Идти не хотелось. Совсем. Но вновь возражения оставила при себе. Почему? Всему виной любопытство.

Мы шли в тишине, только были слышны шаги, его - размашистые, громкие, и мои - лёгкие, почти неразличимые в раскатистом гуле, что эхом отталкивался от пола, стен и потолка.

Поднявшись на третий этаж, остановились у двери, за которой скрывался узкий коридор и лестница, что вела на крышу.

А пройдя с десяток ступеней, оказались в оранжерее. Где обилие зелени, запахов и влажной духоты на несколько мгновений лишили речи. Настоящие зелёные лепестки, и ни грамма белого. Невероятно!

- Ректор тоже довольно долго привыкал к нашей северной природе, - Винсент обвел рукой большие и маленькие горшки, с вытянутыми и стелящимися стеблями. Подошёл к одному из них, рассматривая растения, будто что-то неведомое.

- Красота! - выдохнула, наконец, справившись с удивлением.

Хмыкнул, признаваясь:

- Согласен, но для меня привычнее те, что за окном.

- Вы здесь выросли, - переводя взгляд с одного цветка на другой, узнавая сорта, и знакомясь заново с теми, которые видела только на картинках в справочниках или засушенными в гербарии, что хранился в лаборатории зельеваренья.

В душе клубилась ядовитая обида и горечь, но главенствующая роль принадлежала любопытству и восхищению. А ещё ностальгии - светлой, незамутнённой горестями и проблемами.

- Да, - откликнулся тихо. - Откуда ты родом?

- Рэмот, - не задумываясь, ответила, и пояснила: - Это небольшой городок на юге.

Перед глазами распростёрлась картина: залитая солнцем зеркальная гладь воды - яркая, слепящая, но при этом завораживающая. И пушистые клумбы, что заполонили разнообразные цветы. Бабушка любила, когда с рассветом в окна дома вместе со свежим бризом врывался ароматный шлейф запахов.

Приехав поступать в академию, я долго привыкала к дождливой осени и необходимости кутаться в плащи и полушубки.

- Скучаешь? - задумалась так, что не заметила, как мужчина подошёл совсем близко.

Пожала плечами, чувствуя неловкость:

- Сейчас уже нет, я давно там не была.

И желания не возникало - ни к чему это, только ворошить прошлое, вскрывая зажившие раны.

- Оранжерея всегда открыта, ты можешь приходить сюда, когда захочешь, - профессор стоял на расстоянии вытянутой руки, поймав мой взгляд и не желая отпускать.

Почему в его глазах растаяла пугающая меня холодность? И почему в них мелькает... сожаление?

- Да, кхм, - спрятала руки за спину, - спасибо.
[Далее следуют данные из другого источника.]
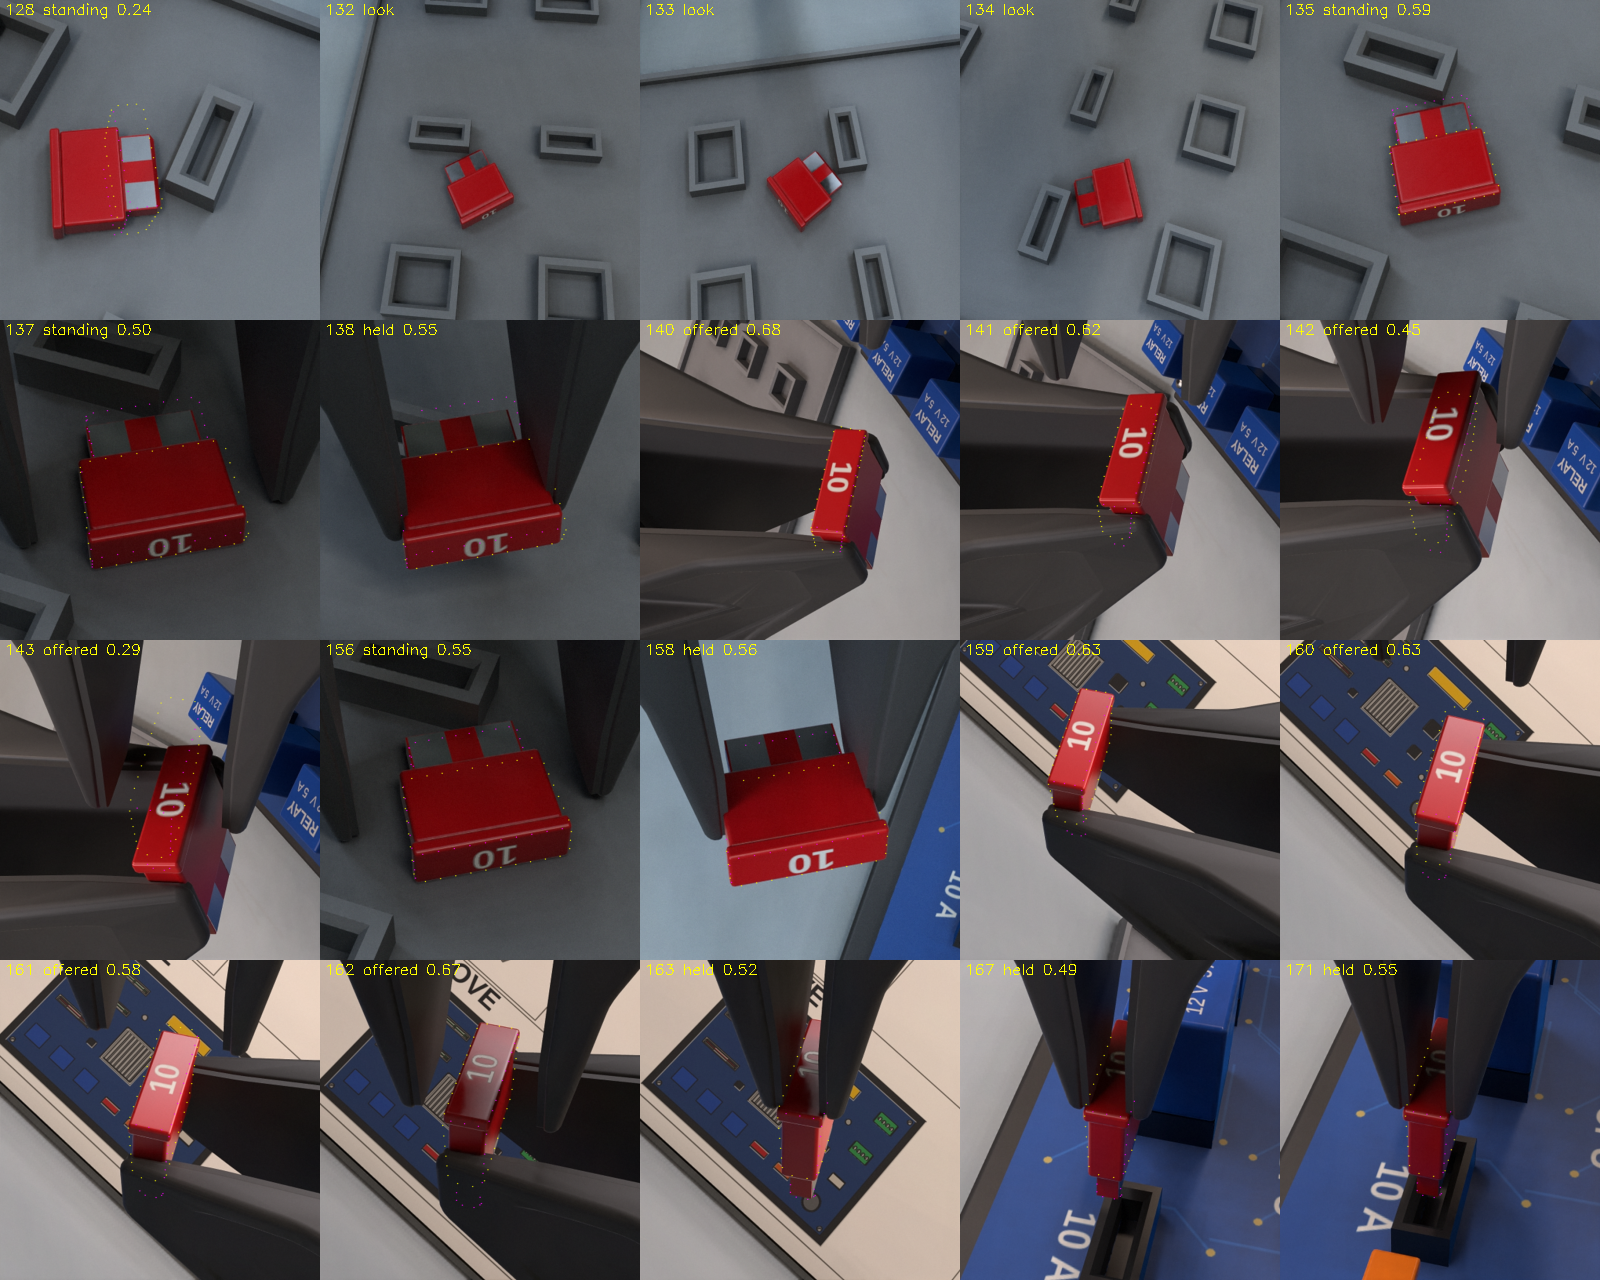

- Я подумаю, как можно повлиять на Тиану, - слова прозвучали серьёзно, искренне, и я ему поверила.

И ещё поняла, что зря полезла с нравоучениями к девушке. Когда же я повзрослею и перестану бросаться в бой без должной подготовки?

***

На первый этаж мы спустились вместе, затем Винсент ушёл, сославшись на дела. Вернувшись в аудиторию, забрала журнал, конспект с сеткой занятий и тесты.

По пути в преподавательский корпус шла, чувствуя лишь отголоски неприятный эмоций. Но и они меркли, когда вспоминала тёплый взгляд, без привычной насмешки и превосходства. Оказывается, Райт умеет быть добрым и обходительным.

А в комнате вернулась к работе. И чем больше листов я проверяла, тем мрачнее становилась - знания ребят были даже не на нулевом уровне, а в глубоком минусе.